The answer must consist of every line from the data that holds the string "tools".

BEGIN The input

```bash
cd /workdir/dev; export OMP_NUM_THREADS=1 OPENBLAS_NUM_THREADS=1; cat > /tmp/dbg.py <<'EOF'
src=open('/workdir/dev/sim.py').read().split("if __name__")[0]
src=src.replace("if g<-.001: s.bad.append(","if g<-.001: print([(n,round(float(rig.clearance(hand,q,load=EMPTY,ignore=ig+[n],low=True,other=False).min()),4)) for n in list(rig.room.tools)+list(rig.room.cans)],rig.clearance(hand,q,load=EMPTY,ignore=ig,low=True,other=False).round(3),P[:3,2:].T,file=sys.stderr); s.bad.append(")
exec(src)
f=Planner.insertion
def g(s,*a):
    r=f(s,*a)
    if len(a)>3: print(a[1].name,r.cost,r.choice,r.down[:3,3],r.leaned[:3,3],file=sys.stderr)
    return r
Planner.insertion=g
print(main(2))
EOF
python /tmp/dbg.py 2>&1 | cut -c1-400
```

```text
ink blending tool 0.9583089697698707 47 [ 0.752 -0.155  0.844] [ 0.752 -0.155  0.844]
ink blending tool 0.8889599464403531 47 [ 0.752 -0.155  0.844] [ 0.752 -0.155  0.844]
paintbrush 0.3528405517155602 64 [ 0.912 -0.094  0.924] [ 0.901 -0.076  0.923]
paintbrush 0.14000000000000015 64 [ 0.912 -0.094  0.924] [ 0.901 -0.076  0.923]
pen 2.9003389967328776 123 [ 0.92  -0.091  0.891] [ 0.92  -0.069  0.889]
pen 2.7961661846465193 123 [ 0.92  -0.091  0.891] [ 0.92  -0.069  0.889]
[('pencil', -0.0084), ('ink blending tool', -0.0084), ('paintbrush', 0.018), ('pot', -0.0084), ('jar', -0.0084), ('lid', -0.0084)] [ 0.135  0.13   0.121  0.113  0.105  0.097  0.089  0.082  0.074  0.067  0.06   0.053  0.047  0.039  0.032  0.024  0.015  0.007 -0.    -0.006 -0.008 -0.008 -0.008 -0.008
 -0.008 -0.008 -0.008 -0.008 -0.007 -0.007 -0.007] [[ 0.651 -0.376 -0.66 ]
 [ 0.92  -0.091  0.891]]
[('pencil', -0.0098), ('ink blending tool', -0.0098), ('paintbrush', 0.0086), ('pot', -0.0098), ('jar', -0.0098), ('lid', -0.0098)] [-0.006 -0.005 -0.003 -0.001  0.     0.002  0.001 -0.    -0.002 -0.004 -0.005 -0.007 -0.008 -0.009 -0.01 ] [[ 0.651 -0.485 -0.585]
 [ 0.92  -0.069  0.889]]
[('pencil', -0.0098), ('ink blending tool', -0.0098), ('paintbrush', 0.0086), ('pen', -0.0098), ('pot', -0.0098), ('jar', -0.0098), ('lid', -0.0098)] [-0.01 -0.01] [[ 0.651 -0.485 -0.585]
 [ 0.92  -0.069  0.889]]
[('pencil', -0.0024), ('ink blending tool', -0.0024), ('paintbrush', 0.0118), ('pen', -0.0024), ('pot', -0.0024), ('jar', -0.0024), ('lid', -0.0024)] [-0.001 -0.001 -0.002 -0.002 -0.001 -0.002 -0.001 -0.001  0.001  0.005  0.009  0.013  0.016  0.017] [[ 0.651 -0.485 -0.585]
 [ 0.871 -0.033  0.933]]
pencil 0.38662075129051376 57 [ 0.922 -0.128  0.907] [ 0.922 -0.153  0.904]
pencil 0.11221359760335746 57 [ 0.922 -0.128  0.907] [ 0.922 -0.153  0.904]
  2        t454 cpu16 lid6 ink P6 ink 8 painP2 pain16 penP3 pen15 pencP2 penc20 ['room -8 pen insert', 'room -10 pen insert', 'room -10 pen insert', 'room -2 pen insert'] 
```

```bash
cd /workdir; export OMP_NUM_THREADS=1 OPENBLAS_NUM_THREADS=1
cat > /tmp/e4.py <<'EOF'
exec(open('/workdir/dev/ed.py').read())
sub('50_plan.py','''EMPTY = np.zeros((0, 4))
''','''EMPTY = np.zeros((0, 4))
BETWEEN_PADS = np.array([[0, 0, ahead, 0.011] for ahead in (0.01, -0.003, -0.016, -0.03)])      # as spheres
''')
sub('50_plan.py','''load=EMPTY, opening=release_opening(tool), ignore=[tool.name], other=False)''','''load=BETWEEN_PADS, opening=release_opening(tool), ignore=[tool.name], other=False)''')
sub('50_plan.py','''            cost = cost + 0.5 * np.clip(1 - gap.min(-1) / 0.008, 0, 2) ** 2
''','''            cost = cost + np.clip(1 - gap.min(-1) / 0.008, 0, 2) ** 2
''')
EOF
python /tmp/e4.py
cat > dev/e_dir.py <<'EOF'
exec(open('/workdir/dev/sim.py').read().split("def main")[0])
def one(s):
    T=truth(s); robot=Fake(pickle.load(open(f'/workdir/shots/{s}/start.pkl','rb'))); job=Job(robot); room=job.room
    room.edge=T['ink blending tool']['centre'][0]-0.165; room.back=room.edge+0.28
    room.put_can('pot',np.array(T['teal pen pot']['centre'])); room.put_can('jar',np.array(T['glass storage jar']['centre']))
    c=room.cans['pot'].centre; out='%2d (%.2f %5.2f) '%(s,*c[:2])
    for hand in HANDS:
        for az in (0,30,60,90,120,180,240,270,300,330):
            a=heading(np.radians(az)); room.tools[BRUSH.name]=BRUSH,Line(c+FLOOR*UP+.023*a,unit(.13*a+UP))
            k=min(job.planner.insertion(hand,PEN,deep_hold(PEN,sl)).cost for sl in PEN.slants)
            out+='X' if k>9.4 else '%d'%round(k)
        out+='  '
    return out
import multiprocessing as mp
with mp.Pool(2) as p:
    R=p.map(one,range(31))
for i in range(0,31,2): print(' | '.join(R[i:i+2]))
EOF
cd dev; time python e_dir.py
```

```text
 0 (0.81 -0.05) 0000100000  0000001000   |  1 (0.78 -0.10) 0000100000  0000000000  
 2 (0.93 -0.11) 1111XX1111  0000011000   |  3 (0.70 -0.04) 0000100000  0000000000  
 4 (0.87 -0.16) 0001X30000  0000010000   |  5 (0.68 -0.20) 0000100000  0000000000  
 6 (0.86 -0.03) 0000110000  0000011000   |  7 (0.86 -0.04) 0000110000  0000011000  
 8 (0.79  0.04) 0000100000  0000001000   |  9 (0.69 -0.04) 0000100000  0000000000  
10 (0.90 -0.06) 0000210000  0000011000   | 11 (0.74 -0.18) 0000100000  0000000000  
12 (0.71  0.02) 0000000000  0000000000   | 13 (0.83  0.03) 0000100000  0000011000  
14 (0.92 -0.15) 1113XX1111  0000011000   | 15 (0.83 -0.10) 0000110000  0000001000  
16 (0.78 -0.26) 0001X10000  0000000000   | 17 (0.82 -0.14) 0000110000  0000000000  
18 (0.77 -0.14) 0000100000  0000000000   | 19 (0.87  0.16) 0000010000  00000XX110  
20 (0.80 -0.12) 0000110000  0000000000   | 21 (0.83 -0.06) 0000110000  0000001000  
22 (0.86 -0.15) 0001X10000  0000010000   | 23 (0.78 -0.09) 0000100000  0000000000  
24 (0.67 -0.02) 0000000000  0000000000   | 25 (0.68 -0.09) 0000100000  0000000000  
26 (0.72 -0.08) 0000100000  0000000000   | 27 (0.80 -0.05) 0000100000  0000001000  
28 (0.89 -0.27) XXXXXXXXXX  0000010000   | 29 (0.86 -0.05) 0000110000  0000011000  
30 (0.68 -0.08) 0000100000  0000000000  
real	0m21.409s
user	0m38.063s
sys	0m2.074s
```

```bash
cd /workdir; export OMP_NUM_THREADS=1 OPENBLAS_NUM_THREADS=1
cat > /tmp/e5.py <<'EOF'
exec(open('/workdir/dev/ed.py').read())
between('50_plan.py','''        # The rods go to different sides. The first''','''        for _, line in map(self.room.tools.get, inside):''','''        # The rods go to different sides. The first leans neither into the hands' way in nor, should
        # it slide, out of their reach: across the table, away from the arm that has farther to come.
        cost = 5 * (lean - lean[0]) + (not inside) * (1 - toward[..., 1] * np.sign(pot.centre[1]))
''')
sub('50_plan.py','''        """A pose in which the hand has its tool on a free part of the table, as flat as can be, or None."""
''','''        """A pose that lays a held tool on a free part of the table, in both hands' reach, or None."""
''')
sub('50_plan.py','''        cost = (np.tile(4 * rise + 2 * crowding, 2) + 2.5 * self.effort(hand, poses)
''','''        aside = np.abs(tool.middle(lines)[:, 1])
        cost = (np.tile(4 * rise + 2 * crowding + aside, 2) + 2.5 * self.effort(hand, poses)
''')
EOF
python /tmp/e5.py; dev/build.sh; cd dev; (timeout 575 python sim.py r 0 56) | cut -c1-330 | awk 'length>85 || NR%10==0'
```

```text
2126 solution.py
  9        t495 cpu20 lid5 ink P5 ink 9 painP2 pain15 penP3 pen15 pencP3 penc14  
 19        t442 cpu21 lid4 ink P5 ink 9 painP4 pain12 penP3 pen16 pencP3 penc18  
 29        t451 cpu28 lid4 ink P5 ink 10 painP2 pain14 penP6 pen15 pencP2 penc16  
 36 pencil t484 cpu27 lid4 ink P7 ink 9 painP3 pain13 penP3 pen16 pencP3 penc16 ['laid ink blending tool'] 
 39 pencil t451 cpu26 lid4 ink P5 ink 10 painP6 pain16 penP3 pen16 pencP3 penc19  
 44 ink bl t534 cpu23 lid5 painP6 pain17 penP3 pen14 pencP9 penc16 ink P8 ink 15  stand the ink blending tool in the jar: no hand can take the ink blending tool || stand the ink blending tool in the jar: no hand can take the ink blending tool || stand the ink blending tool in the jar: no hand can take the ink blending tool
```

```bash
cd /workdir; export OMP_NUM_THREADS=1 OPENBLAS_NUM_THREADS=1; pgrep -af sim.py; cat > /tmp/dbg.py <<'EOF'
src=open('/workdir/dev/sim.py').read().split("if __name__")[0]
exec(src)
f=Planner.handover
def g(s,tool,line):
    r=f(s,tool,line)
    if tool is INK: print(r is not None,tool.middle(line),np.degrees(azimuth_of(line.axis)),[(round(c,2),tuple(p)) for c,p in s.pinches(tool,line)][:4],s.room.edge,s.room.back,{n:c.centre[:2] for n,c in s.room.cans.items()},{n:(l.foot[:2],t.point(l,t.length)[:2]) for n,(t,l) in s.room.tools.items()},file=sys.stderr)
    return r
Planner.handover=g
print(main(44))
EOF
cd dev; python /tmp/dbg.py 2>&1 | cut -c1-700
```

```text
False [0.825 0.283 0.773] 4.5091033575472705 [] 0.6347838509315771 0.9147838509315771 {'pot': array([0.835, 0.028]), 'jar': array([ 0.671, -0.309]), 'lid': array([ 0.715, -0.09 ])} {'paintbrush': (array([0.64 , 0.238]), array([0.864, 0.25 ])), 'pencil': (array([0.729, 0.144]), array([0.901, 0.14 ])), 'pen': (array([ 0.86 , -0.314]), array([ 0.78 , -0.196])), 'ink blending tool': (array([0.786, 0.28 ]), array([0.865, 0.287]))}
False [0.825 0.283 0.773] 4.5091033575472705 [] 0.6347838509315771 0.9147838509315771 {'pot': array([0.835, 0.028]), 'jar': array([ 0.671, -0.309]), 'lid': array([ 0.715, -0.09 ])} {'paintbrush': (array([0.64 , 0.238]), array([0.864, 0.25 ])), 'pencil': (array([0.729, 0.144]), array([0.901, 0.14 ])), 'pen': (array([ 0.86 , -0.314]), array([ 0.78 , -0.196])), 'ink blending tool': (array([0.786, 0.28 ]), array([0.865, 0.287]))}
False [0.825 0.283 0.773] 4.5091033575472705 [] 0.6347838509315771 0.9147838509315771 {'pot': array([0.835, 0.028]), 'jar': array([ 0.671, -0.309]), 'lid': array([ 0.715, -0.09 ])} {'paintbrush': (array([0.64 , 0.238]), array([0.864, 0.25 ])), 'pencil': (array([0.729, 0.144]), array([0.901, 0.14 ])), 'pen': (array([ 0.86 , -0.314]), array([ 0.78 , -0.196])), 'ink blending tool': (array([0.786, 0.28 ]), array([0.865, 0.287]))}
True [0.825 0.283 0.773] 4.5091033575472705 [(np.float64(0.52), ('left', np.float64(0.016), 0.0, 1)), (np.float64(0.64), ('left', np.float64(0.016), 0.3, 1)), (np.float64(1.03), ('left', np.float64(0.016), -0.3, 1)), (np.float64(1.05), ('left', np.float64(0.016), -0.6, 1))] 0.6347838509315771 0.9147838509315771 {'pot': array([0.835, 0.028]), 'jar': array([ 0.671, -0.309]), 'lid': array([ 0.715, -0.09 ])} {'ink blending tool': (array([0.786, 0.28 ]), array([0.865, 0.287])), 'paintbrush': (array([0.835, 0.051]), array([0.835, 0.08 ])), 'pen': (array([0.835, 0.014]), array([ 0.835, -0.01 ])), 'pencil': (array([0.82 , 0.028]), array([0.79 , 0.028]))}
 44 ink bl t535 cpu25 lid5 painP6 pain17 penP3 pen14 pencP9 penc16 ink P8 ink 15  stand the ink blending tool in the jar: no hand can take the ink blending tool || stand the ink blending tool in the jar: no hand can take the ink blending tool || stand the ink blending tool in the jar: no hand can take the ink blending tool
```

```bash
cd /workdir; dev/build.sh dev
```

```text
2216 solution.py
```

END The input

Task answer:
src=src.replace("if g<-.001: s.bad.append(","if g<-.001: print([(n,round(float(rig.clearance(hand,q,load=EMPTY,ignore=ig+[n],low=True,other=False).min()),4)) for n in list(rig.room.tools)+list(rig.room.cans)],rig.clearance(hand,q,load=EMPTY,ignore=ig,low=True,other=False).round(3),P[:3,2:].T,file=sys.stderr); s.bad.append(")
            a=heading(np.radians(az)); room.tools[BRUSH.name]=BRUSH,Line(c+FLOOR*UP+.023*a,unit(.13*a+UP))
between('50_plan.py','''        # The rods go to different sides. The first''','''        for _, line in map(self.room.tools.get, inside):''','''        # The rods go to different sides. The first leans neither into the hands' way in nor, should
    if tool is INK: print(r is not None,tool.middle(line),np.degrees(azimuth_of(line.axis)),[(round(c,2),tuple(p)) for c,p in s.pinches(tool,line)][:4],s.room.edge,s.room.back,{n:c.centre[:2] for n,c in s.room.cans.items()},{n:(l.foot[:2],t.point(l,t.length)[:2]) for n,(t,l) in s.room.tools.items()},file=sys.stderr)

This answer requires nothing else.